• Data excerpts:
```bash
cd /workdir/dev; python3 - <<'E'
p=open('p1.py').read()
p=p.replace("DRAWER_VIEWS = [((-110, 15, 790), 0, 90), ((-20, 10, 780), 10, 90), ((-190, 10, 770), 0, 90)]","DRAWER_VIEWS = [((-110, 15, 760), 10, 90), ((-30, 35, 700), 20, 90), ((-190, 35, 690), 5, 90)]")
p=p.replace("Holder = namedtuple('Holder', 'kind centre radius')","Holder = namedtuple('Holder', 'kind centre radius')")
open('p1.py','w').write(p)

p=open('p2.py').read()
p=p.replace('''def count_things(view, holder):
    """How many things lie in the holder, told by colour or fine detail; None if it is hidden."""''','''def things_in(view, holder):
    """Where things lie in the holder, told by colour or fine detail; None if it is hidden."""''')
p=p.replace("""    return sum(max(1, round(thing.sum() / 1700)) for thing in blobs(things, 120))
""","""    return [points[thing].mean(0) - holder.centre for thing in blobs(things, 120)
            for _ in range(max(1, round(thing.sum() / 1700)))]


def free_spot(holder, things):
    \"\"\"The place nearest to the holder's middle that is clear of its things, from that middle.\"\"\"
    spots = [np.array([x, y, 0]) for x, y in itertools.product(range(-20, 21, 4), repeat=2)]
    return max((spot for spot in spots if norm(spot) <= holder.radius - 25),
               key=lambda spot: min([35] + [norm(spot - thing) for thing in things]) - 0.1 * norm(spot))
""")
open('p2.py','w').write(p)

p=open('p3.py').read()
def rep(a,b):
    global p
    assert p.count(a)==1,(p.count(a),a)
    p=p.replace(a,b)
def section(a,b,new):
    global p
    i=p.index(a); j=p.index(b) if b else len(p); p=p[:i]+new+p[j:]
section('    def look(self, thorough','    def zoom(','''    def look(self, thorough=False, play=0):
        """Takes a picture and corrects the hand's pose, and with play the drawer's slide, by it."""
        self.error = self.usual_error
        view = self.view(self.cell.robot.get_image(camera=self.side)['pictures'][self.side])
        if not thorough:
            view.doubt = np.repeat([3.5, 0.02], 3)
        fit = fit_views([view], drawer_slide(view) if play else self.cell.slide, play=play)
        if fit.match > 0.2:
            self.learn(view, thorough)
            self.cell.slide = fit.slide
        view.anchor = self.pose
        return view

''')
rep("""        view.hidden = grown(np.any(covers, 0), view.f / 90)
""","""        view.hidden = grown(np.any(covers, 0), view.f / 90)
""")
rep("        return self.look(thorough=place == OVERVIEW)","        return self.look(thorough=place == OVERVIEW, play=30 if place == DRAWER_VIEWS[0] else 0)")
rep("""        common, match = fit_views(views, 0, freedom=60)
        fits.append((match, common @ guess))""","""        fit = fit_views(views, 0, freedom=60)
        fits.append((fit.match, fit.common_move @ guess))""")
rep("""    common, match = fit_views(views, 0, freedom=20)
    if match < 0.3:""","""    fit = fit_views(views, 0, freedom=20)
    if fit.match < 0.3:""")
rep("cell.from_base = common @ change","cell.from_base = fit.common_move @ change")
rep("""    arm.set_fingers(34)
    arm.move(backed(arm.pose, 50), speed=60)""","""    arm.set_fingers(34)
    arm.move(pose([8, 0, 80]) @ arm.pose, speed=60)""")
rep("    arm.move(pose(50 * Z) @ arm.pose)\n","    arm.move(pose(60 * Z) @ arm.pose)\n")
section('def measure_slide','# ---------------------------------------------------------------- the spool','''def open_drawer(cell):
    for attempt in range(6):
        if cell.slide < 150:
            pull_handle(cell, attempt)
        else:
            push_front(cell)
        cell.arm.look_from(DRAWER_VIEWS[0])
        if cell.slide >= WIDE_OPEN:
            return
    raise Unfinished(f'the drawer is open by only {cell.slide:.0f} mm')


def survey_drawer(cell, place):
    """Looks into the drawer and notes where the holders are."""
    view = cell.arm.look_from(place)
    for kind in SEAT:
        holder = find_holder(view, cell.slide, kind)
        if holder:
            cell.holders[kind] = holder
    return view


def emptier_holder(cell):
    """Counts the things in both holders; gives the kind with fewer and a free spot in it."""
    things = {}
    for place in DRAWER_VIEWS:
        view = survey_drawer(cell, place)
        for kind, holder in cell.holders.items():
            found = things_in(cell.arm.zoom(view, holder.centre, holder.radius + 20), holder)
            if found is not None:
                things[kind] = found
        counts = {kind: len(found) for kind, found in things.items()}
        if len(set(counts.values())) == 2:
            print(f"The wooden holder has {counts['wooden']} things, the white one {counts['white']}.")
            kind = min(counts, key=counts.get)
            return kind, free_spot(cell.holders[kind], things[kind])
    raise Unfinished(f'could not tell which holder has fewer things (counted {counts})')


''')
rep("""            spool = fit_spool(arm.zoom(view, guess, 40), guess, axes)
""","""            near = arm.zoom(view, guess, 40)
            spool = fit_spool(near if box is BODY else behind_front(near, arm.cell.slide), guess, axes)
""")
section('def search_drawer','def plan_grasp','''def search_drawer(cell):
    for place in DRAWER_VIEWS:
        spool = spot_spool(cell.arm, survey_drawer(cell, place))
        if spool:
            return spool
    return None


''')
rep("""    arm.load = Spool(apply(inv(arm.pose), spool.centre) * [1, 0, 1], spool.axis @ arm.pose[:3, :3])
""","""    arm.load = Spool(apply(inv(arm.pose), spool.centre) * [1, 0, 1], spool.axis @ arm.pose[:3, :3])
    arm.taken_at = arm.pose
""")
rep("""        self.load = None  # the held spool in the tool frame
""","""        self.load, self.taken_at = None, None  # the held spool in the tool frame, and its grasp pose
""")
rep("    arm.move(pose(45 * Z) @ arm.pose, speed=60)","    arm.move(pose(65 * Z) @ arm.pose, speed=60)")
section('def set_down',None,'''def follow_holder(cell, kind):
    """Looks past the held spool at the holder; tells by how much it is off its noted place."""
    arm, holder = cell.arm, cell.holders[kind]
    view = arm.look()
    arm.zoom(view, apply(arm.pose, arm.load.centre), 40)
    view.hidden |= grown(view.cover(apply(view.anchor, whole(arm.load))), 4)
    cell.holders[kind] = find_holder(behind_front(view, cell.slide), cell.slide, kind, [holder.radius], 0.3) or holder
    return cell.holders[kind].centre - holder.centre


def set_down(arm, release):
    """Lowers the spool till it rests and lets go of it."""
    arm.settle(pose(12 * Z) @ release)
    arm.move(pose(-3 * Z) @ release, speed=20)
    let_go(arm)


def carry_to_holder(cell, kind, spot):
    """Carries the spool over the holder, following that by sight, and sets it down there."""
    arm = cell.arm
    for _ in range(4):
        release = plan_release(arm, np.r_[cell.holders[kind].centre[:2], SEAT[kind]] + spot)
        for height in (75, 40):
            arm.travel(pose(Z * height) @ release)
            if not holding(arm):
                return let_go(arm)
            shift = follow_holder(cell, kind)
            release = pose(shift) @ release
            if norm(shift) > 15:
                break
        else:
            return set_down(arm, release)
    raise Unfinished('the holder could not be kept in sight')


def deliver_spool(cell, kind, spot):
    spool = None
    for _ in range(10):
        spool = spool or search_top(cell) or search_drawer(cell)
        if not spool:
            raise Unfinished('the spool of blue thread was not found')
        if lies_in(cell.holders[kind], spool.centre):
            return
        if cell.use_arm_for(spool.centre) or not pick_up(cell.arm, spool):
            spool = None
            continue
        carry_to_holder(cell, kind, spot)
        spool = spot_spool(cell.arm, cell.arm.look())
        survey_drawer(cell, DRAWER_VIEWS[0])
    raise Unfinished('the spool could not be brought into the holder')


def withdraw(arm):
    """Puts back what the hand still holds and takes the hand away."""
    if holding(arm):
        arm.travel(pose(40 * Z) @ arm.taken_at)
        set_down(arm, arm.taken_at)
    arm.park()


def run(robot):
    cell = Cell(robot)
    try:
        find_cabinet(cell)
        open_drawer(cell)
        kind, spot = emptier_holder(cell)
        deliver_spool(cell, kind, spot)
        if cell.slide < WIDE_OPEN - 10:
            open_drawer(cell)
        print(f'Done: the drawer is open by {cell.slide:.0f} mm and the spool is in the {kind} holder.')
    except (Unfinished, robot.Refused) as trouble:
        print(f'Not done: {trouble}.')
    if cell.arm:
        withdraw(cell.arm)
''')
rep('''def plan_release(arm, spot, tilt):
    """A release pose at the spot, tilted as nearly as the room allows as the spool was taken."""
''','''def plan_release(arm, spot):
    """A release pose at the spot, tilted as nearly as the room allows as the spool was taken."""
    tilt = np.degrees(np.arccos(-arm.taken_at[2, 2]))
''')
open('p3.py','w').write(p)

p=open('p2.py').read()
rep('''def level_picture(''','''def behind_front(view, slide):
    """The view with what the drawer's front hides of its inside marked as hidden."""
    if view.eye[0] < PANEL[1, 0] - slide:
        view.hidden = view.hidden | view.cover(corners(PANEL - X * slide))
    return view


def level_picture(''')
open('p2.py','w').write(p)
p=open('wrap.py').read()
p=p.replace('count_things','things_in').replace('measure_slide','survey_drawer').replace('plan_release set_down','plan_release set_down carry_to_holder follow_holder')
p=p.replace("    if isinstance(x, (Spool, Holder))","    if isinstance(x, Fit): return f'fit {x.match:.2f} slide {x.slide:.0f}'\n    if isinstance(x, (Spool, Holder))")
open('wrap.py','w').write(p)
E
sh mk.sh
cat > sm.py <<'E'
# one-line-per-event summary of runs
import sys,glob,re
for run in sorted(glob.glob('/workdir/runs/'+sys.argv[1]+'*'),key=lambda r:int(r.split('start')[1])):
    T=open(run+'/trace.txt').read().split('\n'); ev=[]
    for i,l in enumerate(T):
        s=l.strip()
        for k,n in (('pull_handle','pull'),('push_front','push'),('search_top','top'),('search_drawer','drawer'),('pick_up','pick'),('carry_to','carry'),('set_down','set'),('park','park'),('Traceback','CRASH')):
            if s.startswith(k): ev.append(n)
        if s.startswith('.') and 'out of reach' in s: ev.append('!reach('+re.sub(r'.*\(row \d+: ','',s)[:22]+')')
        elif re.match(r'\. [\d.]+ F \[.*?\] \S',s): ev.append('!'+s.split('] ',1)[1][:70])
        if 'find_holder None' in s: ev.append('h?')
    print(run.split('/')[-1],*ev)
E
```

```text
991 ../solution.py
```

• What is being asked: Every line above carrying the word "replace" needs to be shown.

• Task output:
p=p.replace("DRAWER_VIEWS = [((-110, 15, 790), 0, 90), ((-20, 10, 780), 10, 90), ((-190, 10, 770), 0, 90)]","DRAWER_VIEWS = [((-110, 15, 760), 10, 90), ((-30, 35, 700), 20, 90), ((-190, 35, 690), 5, 90)]")
p=p.replace("Holder = namedtuple('Holder', 'kind centre radius')","Holder = namedtuple('Holder', 'kind centre radius')")
p=p.replace('''def count_things(view, holder):
p=p.replace("""    return sum(max(1, round(thing.sum() / 1700)) for thing in blobs(things, 120))
    p=p.replace(a,b)
p=p.replace('count_things','things_in').replace('measure_slide','survey_drawer').replace('plan_release set_down','plan_release set_down carry_to_holder follow_holder')
p=p.replace("    if isinstance(x, (Spool, Holder))","    if isinstance(x, Fit): return f'fit {x.match:.2f} slide {x.slide:.0f}'\n    if isinstance(x, (Spool, Holder))")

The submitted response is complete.